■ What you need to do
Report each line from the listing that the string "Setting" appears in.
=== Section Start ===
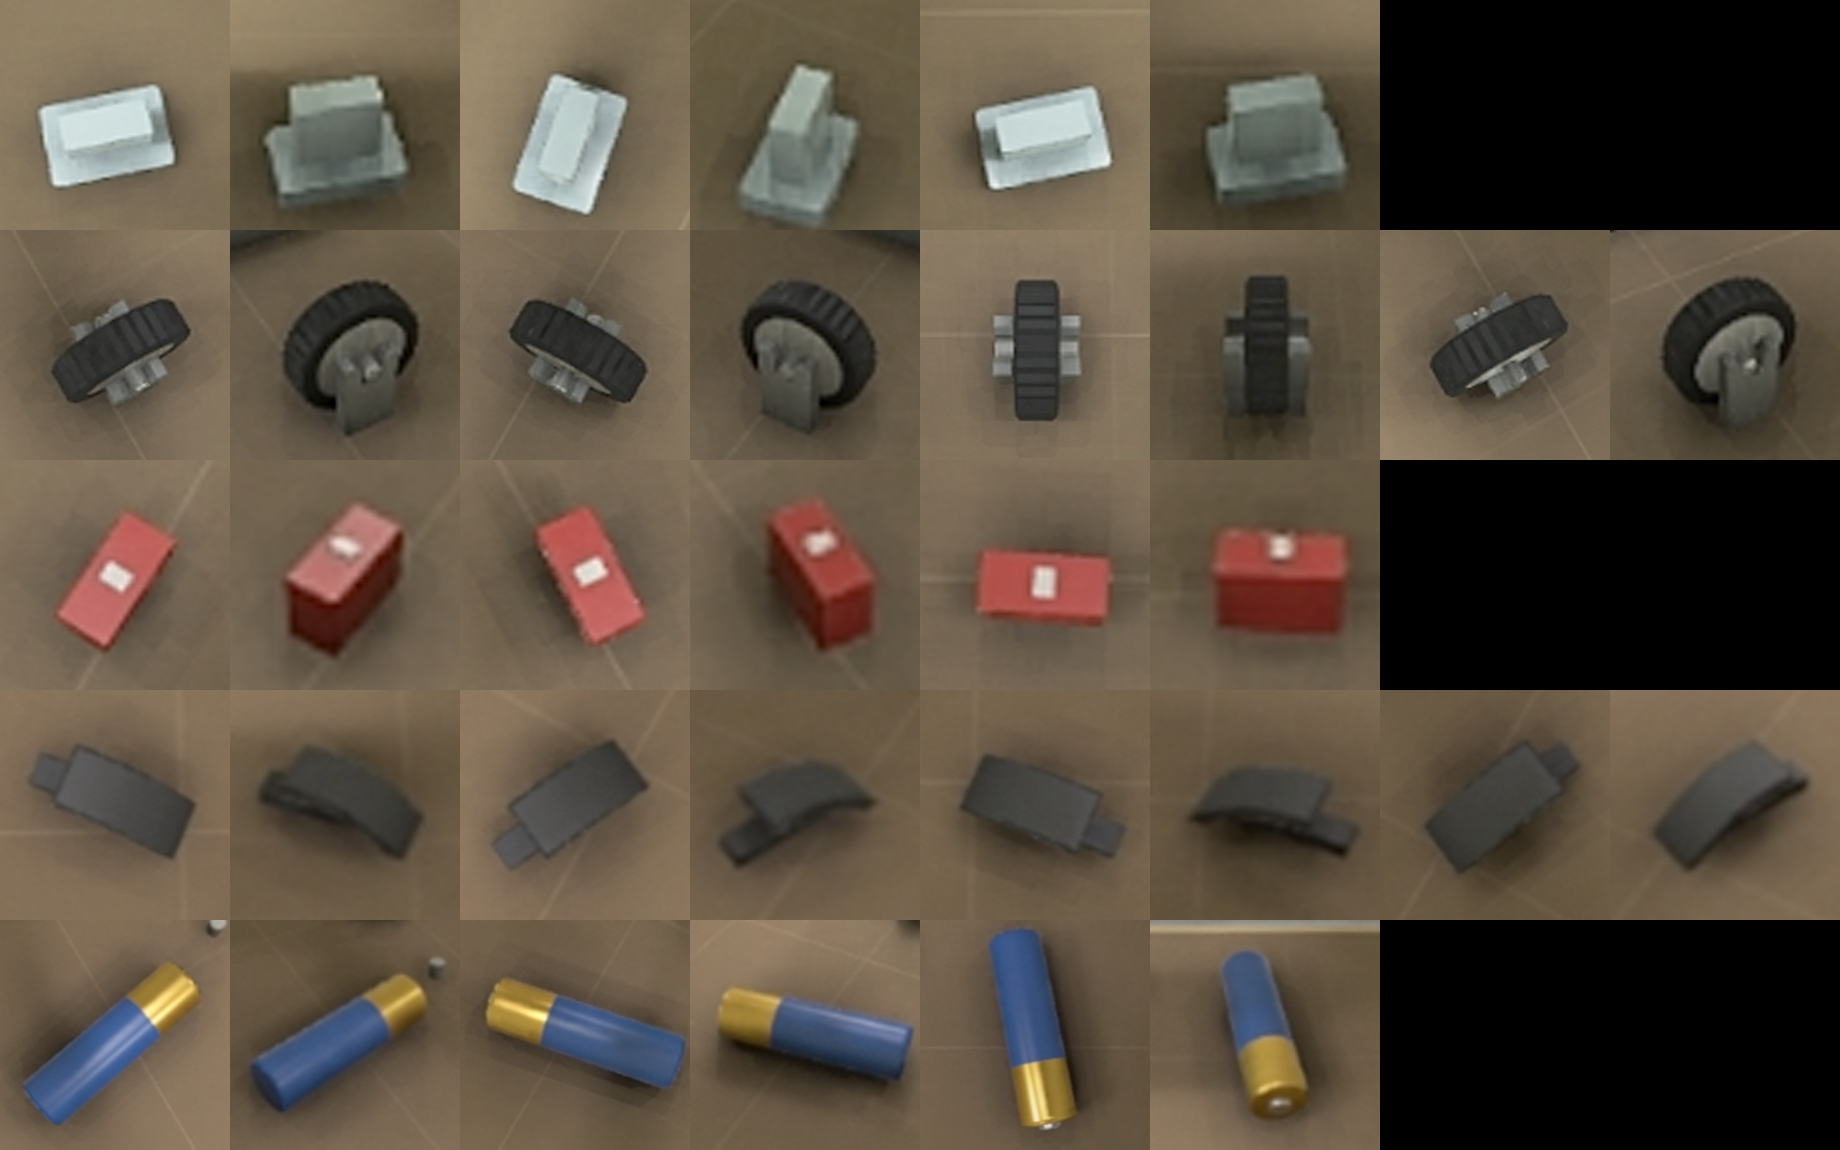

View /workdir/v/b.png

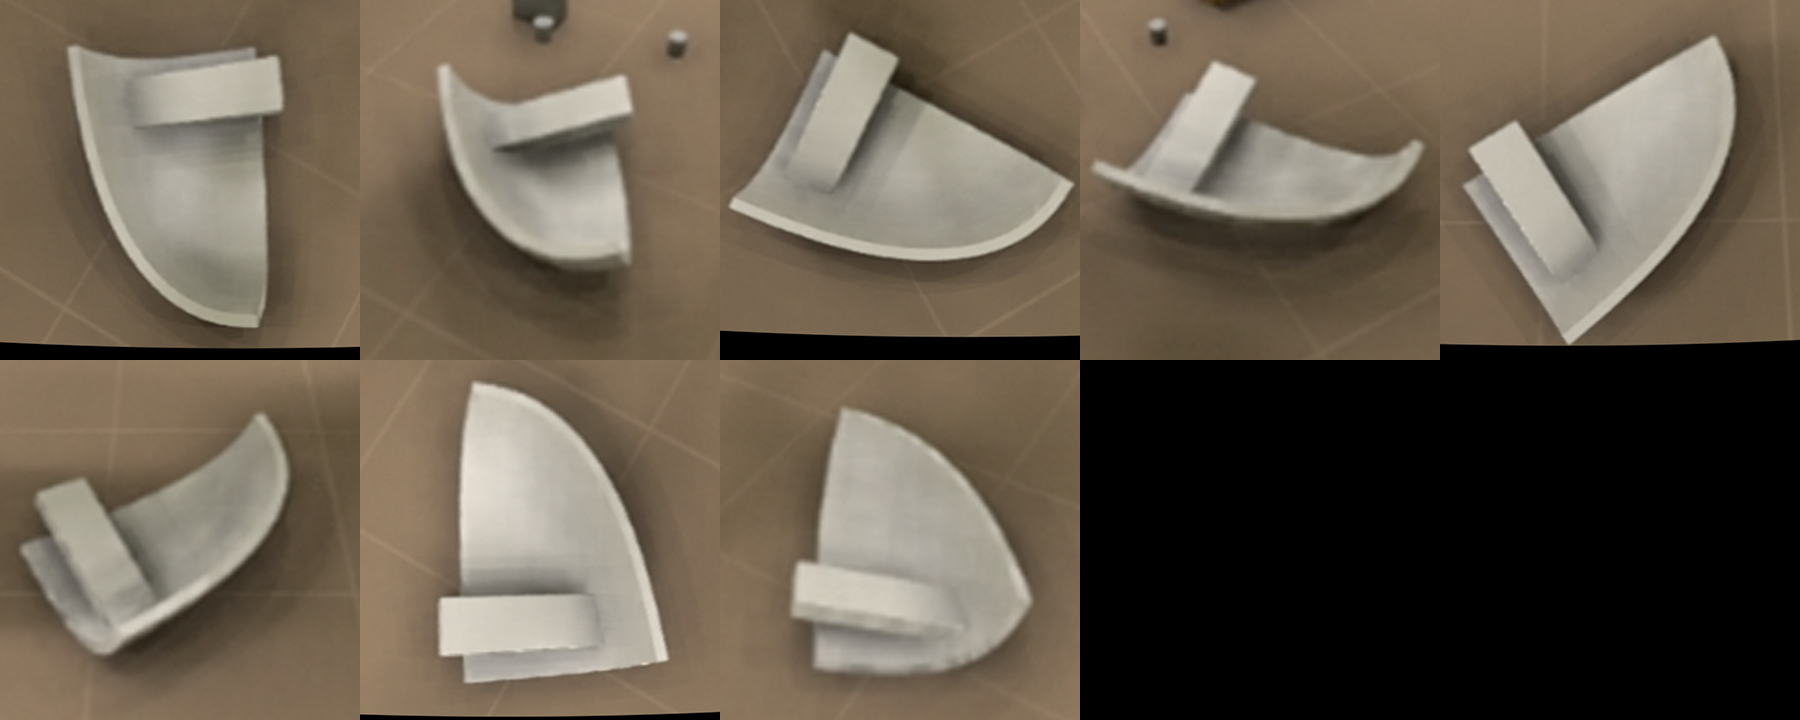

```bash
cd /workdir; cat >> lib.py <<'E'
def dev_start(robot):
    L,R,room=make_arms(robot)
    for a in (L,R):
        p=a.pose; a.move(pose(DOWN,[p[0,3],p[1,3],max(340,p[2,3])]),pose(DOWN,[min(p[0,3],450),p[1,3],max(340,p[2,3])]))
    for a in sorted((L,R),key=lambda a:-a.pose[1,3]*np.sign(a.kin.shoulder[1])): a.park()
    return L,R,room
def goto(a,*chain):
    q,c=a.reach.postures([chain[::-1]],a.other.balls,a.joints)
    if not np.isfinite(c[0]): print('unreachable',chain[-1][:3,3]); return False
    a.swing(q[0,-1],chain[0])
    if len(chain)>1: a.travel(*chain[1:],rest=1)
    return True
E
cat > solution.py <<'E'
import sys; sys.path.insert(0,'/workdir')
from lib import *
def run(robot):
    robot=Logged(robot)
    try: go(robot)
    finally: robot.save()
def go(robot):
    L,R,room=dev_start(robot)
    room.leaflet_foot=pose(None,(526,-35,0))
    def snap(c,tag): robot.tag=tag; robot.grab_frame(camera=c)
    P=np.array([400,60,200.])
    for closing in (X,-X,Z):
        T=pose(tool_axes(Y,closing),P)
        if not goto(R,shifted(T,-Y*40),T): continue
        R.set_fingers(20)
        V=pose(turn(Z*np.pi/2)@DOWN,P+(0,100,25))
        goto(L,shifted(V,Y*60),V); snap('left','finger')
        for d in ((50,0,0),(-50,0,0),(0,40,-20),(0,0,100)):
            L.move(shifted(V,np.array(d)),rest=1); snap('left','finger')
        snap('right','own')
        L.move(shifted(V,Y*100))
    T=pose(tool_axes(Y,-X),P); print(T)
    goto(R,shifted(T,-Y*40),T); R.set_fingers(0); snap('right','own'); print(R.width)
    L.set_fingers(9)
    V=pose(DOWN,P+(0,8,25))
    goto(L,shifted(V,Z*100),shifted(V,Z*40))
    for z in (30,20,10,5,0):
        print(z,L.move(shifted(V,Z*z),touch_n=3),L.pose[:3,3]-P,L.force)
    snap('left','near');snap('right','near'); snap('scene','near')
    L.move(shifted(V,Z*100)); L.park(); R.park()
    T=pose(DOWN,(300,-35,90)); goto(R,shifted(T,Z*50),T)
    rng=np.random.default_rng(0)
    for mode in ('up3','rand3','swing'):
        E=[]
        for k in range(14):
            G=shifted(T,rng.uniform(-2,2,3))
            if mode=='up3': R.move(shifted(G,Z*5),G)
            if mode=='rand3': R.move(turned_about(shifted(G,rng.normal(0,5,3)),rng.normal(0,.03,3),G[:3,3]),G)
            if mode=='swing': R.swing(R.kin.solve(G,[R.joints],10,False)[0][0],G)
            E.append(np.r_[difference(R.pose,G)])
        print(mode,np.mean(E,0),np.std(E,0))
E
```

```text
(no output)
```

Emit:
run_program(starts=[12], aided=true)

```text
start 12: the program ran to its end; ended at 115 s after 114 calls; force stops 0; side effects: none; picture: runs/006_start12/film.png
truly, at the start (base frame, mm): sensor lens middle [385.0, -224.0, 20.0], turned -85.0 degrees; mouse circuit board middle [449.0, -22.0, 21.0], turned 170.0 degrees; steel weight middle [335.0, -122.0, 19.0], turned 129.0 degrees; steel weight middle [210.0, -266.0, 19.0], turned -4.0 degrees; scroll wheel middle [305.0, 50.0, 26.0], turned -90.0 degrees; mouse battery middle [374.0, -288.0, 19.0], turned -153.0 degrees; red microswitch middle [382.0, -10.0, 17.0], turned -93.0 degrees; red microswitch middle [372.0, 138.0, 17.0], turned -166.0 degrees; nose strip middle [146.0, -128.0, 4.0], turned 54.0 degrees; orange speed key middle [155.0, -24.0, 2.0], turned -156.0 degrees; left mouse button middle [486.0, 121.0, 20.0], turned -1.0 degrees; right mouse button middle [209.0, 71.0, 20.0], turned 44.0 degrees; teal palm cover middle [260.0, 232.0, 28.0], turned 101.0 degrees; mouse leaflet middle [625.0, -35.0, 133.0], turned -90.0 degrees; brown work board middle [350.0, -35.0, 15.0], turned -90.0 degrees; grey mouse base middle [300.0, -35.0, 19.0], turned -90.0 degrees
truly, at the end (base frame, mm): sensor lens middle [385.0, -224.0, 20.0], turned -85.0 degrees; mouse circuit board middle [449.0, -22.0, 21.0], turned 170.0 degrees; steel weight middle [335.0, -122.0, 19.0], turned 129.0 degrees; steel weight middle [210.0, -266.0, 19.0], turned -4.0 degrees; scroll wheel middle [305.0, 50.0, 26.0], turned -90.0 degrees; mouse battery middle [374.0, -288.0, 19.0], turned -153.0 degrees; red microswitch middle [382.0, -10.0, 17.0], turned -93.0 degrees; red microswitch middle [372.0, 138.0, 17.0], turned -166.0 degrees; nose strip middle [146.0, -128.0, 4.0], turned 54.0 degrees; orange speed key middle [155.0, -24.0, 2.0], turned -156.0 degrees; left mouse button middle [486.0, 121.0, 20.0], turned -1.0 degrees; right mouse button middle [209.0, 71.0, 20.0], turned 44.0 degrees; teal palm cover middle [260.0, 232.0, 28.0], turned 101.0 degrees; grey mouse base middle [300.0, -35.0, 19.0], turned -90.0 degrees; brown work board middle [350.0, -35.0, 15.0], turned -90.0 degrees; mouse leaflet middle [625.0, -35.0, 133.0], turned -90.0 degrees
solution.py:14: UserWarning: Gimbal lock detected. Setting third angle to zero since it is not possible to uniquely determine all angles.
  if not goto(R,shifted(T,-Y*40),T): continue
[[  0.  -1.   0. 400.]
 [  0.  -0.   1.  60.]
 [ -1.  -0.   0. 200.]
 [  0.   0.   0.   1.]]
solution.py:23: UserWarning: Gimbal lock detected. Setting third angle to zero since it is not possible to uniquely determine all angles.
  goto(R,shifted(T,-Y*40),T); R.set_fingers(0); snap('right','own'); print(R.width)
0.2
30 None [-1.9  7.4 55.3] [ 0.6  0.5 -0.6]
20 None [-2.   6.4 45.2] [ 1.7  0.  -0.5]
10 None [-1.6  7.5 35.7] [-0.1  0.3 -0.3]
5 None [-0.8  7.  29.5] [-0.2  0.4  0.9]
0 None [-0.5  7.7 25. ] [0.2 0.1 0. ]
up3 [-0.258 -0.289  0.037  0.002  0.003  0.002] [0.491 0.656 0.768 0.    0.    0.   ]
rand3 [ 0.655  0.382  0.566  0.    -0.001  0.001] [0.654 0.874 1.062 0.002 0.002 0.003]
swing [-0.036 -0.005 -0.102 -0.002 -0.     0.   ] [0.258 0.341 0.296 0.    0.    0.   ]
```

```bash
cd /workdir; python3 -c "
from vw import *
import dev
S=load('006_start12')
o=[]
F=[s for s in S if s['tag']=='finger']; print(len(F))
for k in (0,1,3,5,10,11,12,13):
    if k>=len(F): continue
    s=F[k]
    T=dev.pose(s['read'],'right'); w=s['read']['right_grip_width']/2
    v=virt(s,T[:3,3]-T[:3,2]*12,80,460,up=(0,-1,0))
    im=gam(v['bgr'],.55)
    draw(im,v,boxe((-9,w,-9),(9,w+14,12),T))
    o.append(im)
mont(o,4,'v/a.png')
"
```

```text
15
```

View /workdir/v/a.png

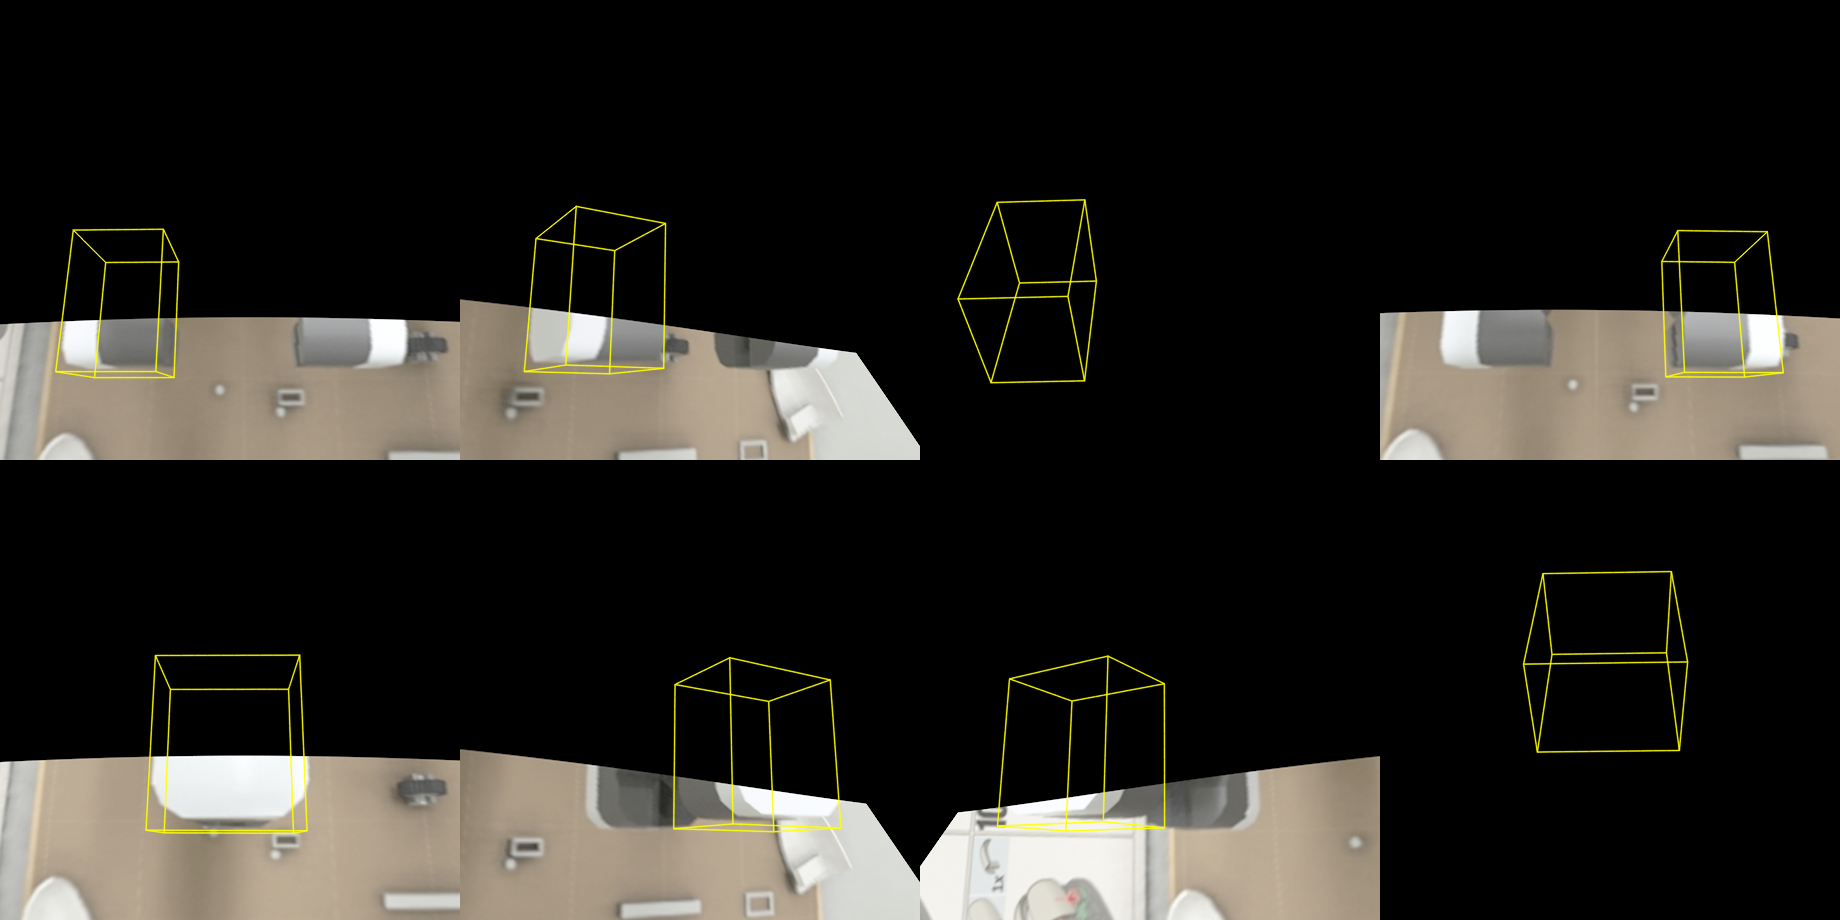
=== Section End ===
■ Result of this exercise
solution.py:14: UserWarning: Gimbal lock detected. Setting third angle to zero since it is not possible to uniquely determine all angles.
solution.py:23: UserWarning: Gimbal lock detected. Setting third angle to zero since it is not possible to uniquely determine all angles.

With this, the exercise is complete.